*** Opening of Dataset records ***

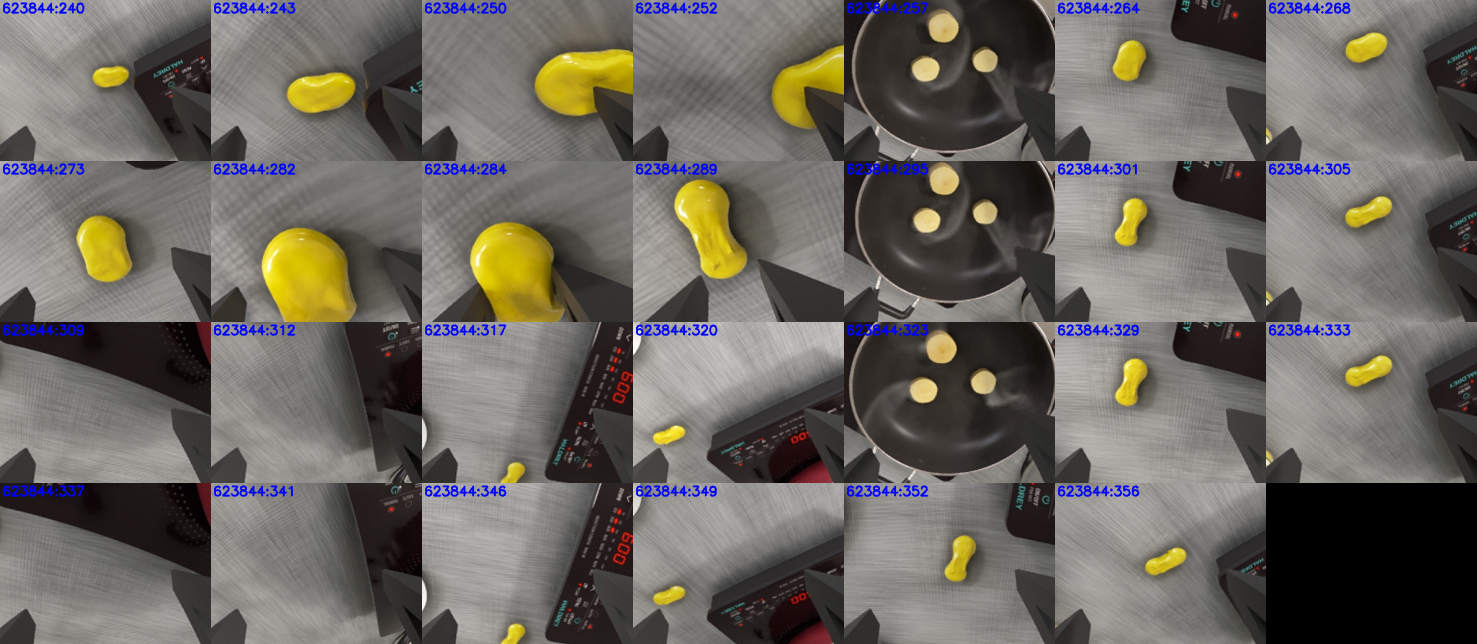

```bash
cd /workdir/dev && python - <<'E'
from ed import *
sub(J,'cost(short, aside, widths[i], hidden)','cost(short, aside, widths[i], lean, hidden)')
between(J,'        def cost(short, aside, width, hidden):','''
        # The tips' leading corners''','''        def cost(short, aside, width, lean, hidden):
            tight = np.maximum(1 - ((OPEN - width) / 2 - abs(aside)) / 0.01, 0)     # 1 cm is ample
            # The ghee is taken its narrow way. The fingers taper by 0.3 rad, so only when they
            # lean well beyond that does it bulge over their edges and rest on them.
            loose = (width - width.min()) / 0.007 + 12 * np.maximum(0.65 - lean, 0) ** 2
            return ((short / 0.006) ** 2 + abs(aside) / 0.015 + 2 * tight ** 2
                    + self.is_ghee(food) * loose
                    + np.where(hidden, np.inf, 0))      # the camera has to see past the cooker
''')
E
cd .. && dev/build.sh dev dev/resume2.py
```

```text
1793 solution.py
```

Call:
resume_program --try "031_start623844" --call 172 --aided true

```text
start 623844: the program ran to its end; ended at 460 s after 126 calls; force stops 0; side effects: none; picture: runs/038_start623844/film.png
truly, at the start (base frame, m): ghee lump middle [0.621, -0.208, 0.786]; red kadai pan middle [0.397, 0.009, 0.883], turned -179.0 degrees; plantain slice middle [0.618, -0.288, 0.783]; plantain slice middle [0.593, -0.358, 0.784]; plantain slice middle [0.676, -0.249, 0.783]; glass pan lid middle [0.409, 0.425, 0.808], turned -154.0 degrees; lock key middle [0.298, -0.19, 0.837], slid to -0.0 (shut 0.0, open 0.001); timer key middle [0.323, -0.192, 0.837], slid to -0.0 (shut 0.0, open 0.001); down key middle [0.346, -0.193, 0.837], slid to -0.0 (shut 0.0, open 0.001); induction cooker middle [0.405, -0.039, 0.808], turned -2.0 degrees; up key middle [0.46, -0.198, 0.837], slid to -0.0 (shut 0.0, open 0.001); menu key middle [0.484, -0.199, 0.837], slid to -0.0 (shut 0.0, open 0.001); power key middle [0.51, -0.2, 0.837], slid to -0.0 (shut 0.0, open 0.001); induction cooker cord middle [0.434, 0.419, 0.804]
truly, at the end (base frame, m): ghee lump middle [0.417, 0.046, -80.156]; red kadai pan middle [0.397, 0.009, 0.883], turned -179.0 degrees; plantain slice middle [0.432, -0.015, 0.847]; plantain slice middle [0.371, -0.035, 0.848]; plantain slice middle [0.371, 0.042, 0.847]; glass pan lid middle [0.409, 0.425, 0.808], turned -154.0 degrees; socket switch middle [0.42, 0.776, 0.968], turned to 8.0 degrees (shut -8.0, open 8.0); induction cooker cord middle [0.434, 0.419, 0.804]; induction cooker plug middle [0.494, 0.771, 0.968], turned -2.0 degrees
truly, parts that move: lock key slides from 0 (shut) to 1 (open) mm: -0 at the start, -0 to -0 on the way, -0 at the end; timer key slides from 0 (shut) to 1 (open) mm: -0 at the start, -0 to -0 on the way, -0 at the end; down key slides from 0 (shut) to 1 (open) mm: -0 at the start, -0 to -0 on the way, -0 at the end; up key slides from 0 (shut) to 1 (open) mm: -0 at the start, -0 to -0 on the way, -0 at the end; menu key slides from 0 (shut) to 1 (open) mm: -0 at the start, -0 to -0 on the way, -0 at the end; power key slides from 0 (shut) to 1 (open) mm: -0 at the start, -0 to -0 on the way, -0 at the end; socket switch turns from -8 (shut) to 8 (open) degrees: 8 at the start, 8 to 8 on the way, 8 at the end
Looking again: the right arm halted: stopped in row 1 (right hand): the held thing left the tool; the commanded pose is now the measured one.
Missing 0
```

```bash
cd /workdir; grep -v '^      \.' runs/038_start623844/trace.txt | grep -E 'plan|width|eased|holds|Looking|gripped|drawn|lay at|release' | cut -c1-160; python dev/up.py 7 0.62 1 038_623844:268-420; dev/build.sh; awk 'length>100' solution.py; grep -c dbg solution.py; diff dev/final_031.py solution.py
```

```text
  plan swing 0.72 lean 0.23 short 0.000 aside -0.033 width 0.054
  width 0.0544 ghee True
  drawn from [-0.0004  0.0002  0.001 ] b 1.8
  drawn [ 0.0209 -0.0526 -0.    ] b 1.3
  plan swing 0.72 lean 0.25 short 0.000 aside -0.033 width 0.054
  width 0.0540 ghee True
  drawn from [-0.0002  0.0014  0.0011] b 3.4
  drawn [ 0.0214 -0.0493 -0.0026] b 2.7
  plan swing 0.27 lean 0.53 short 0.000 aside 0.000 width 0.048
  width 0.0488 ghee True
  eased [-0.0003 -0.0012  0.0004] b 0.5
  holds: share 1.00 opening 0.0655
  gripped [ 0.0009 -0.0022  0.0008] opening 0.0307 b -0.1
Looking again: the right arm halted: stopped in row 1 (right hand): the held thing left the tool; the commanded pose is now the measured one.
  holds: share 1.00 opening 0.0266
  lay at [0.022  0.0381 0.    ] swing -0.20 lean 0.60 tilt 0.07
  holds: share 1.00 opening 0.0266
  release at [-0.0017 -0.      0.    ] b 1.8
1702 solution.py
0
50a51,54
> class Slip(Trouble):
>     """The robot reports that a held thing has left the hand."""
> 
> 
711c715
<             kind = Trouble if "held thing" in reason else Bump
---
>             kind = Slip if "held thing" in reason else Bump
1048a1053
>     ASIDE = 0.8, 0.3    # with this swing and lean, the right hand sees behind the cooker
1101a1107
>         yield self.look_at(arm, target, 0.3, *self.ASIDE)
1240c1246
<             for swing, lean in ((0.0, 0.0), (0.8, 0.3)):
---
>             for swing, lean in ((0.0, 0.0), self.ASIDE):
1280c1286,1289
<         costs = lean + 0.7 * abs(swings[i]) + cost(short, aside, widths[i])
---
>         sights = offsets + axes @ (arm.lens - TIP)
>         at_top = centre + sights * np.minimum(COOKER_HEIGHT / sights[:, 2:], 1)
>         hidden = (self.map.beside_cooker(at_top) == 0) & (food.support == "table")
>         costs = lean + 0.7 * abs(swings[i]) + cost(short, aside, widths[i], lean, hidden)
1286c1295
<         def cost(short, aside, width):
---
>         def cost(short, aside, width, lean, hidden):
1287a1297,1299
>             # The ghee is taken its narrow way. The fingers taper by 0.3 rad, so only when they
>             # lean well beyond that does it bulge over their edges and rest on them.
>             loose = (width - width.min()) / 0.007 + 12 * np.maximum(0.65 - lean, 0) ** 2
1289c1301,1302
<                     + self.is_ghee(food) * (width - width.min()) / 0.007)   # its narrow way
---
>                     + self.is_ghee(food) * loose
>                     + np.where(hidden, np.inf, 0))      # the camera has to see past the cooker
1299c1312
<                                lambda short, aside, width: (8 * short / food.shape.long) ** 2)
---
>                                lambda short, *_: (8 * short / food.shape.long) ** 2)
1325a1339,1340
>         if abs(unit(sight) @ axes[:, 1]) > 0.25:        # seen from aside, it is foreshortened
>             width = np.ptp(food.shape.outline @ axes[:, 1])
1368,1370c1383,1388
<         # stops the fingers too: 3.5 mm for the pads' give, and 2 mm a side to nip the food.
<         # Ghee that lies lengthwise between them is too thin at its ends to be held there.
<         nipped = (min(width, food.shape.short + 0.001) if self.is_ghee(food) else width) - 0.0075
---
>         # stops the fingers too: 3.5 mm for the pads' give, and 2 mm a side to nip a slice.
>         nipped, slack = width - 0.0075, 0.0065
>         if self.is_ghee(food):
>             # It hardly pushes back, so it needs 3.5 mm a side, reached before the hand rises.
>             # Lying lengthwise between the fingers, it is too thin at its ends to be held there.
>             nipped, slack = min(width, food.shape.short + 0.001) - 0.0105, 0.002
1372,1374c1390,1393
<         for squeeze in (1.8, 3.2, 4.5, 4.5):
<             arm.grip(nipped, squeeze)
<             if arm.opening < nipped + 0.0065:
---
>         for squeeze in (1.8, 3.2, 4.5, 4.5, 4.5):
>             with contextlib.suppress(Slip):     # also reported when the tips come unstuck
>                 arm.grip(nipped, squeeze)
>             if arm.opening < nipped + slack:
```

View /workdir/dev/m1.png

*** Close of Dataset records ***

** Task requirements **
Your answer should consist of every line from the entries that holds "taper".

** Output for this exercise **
            # The ghee is taken its narrow way. The fingers taper by 0.3 rad, so only when they
>             # The ghee is taken its narrow way. The fingers taper by 0.3 rad, so only when they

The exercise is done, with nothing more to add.